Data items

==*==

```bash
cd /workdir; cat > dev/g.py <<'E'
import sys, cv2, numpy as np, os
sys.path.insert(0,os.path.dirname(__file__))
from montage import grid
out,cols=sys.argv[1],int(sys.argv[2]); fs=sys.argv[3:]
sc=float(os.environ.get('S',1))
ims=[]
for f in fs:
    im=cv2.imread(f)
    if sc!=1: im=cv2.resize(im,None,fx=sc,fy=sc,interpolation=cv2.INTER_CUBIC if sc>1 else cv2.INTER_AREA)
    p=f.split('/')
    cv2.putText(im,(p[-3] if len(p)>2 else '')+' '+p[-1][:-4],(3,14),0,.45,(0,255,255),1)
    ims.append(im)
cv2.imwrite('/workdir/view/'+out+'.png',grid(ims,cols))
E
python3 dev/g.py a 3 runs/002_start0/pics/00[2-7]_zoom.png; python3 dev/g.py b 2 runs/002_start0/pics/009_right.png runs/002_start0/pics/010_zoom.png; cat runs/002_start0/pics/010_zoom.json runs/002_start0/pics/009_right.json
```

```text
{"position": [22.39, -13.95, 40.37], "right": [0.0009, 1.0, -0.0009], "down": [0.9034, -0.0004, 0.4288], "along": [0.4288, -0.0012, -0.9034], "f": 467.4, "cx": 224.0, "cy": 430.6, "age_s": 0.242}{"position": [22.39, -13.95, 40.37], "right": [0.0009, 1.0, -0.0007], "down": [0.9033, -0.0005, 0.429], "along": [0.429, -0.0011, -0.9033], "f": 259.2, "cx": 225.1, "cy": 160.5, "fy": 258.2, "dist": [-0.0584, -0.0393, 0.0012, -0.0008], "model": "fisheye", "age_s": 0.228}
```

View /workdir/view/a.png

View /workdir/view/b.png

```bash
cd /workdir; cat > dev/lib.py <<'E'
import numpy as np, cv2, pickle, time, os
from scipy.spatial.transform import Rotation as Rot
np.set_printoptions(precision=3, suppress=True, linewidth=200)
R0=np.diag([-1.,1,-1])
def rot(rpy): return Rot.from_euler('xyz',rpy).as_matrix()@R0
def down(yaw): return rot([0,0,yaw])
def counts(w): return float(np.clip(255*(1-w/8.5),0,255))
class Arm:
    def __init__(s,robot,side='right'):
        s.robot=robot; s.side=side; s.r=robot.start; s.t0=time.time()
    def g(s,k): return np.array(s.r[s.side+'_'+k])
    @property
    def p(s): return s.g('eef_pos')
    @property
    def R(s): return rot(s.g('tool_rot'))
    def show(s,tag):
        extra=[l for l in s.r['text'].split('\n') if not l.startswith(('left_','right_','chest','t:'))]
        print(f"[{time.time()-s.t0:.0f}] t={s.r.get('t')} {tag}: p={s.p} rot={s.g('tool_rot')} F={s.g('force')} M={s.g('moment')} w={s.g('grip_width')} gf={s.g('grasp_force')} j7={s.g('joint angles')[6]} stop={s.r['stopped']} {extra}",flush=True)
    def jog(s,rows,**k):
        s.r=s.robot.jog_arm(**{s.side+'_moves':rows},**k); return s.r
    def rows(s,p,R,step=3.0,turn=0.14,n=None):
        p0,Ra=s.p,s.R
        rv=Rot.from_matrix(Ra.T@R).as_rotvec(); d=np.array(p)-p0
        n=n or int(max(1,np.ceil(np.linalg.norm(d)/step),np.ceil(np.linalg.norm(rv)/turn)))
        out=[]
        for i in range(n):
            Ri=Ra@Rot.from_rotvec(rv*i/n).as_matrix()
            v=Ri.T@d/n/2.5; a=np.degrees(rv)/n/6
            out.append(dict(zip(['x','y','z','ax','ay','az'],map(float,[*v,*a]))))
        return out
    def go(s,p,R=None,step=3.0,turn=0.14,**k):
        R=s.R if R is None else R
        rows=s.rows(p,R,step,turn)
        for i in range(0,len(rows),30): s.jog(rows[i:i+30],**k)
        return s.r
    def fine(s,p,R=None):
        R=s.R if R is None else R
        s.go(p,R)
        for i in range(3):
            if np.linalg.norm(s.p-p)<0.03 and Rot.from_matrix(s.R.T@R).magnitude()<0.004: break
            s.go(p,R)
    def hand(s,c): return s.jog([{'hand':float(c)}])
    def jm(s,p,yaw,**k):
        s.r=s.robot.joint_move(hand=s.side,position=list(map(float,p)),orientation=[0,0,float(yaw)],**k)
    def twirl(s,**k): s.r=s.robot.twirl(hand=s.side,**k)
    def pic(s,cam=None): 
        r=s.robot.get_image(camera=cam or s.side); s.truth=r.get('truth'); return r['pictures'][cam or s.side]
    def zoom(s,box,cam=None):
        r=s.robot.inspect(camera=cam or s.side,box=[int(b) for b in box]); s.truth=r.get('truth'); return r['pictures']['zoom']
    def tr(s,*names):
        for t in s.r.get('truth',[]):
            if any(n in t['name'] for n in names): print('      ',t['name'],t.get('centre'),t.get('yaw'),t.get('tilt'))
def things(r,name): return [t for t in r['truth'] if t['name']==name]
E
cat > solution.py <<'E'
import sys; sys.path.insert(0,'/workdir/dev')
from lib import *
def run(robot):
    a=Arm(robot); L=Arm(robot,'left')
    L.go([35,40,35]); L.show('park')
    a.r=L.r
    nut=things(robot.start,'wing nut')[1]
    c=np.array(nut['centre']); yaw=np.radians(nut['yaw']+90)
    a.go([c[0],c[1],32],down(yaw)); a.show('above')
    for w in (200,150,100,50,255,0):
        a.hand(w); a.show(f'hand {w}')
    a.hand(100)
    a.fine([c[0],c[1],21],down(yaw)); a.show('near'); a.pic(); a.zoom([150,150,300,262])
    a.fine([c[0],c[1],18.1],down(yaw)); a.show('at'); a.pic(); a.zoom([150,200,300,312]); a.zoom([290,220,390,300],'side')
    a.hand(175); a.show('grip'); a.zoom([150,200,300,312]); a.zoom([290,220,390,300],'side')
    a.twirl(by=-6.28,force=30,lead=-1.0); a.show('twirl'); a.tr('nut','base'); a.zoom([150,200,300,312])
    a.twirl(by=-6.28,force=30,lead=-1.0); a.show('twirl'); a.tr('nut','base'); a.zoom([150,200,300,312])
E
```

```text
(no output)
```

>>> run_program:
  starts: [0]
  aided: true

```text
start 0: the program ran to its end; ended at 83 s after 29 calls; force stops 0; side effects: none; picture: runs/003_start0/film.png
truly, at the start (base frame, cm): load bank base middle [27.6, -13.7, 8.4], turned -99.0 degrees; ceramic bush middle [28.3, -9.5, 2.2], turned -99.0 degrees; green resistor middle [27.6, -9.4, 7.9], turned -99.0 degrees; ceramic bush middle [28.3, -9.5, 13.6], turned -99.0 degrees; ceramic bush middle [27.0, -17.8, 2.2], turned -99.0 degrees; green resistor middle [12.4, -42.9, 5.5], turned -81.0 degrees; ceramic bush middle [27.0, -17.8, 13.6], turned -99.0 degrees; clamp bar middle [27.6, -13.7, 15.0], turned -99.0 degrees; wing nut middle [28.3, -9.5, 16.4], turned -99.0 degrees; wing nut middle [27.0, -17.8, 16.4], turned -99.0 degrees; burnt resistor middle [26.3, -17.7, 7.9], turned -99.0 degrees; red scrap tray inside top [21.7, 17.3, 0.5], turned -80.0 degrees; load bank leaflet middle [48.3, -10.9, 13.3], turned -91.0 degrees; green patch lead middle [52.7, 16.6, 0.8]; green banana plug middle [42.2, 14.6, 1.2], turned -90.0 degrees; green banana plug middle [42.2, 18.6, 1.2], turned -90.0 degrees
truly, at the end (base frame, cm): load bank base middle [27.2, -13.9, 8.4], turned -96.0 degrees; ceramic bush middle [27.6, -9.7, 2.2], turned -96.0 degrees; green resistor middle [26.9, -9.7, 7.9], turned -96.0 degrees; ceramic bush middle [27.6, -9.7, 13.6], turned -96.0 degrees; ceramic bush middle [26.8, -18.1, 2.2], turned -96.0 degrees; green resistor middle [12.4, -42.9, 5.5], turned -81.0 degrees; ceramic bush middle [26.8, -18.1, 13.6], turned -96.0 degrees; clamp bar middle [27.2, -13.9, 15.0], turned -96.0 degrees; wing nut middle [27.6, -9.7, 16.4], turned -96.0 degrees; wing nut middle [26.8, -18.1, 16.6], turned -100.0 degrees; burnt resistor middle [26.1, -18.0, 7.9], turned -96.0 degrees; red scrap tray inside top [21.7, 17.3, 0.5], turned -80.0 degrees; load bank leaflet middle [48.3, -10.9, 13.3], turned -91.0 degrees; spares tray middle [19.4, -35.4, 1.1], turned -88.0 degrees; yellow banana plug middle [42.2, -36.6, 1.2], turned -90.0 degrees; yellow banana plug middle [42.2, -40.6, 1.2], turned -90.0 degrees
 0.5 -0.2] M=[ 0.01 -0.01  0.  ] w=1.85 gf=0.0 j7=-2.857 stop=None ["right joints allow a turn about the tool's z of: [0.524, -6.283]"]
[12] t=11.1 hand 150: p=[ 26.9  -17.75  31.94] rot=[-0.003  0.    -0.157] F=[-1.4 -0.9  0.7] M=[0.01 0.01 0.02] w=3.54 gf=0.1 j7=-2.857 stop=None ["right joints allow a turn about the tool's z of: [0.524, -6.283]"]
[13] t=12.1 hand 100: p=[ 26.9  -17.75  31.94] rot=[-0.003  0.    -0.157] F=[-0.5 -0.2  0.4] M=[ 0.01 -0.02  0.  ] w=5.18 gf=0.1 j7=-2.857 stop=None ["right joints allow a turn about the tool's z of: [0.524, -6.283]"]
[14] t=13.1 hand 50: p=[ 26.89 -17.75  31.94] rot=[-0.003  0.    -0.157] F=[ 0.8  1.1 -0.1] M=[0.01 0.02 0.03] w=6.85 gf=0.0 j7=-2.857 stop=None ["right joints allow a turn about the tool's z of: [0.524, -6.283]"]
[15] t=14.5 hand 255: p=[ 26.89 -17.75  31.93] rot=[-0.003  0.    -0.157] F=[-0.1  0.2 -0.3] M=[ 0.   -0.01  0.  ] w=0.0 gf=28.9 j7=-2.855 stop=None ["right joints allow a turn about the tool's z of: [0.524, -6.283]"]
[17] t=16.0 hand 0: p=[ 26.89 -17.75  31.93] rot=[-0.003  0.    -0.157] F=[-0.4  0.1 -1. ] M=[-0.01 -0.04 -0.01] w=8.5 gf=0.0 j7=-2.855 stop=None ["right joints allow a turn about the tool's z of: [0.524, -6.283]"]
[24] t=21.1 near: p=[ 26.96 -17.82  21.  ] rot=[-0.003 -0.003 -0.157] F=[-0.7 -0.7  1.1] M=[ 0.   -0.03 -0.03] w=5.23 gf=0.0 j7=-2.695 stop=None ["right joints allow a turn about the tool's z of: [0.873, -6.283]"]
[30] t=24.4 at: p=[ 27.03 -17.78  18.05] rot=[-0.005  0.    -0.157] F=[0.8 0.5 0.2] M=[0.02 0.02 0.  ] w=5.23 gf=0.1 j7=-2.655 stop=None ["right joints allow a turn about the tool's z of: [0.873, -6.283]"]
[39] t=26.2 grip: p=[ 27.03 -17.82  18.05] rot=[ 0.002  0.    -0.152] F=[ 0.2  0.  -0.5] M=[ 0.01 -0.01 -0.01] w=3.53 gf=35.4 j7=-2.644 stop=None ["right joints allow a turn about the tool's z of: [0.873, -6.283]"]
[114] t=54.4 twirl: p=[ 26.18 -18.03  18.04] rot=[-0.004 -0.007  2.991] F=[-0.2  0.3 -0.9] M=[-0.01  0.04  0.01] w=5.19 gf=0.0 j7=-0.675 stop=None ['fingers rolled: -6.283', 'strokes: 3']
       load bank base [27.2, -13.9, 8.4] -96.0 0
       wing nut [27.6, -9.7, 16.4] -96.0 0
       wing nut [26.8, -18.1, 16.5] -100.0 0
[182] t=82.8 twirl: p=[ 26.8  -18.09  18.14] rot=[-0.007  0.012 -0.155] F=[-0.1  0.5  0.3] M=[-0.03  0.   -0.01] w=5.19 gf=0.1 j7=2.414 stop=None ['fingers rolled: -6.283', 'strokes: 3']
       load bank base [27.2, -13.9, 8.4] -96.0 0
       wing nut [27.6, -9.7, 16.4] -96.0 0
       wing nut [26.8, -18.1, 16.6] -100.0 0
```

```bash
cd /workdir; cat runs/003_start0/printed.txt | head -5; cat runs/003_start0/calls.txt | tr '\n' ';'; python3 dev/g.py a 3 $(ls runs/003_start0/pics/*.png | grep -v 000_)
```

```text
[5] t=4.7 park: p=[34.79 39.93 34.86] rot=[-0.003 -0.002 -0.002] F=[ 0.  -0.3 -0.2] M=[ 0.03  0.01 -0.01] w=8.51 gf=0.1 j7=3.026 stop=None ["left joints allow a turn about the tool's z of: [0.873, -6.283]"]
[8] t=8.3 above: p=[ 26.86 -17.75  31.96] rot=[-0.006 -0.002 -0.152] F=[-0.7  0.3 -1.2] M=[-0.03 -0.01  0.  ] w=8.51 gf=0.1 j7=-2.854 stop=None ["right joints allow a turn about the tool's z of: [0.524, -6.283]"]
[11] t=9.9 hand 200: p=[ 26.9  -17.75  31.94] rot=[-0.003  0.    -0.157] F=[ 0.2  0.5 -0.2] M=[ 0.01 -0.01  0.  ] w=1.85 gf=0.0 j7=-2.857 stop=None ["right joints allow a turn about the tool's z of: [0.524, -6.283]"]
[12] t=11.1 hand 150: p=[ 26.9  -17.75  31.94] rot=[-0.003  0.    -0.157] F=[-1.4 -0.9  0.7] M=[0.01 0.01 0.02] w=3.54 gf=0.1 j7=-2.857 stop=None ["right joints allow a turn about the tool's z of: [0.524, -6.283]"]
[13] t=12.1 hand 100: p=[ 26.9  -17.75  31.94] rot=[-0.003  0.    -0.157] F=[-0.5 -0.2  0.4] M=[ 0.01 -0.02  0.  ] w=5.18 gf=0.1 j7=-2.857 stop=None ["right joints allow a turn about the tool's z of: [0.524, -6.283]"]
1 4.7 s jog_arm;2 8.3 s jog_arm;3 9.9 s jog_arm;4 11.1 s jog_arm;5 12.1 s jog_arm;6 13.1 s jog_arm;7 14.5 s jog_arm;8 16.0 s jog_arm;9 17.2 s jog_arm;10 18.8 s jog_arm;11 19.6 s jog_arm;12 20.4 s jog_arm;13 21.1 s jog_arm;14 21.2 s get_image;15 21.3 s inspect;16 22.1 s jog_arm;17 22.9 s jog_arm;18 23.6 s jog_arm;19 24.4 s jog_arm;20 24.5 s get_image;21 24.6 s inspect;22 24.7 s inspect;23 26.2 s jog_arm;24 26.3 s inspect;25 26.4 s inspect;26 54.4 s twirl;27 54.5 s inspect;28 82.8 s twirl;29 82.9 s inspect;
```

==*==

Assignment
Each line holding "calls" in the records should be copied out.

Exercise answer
start 0: the program ran to its end; ended at 83 s after 29 calls; force stops 0; side effects: none; picture: runs/003_start0/film.png
cd /workdir; cat runs/003_start0/printed.txt | head -5; cat runs/003_start0/calls.txt | tr '\n' ';'; python3 dev/g.py a 3 $(ls runs/003_start0/pics/*.png | grep -v 000_)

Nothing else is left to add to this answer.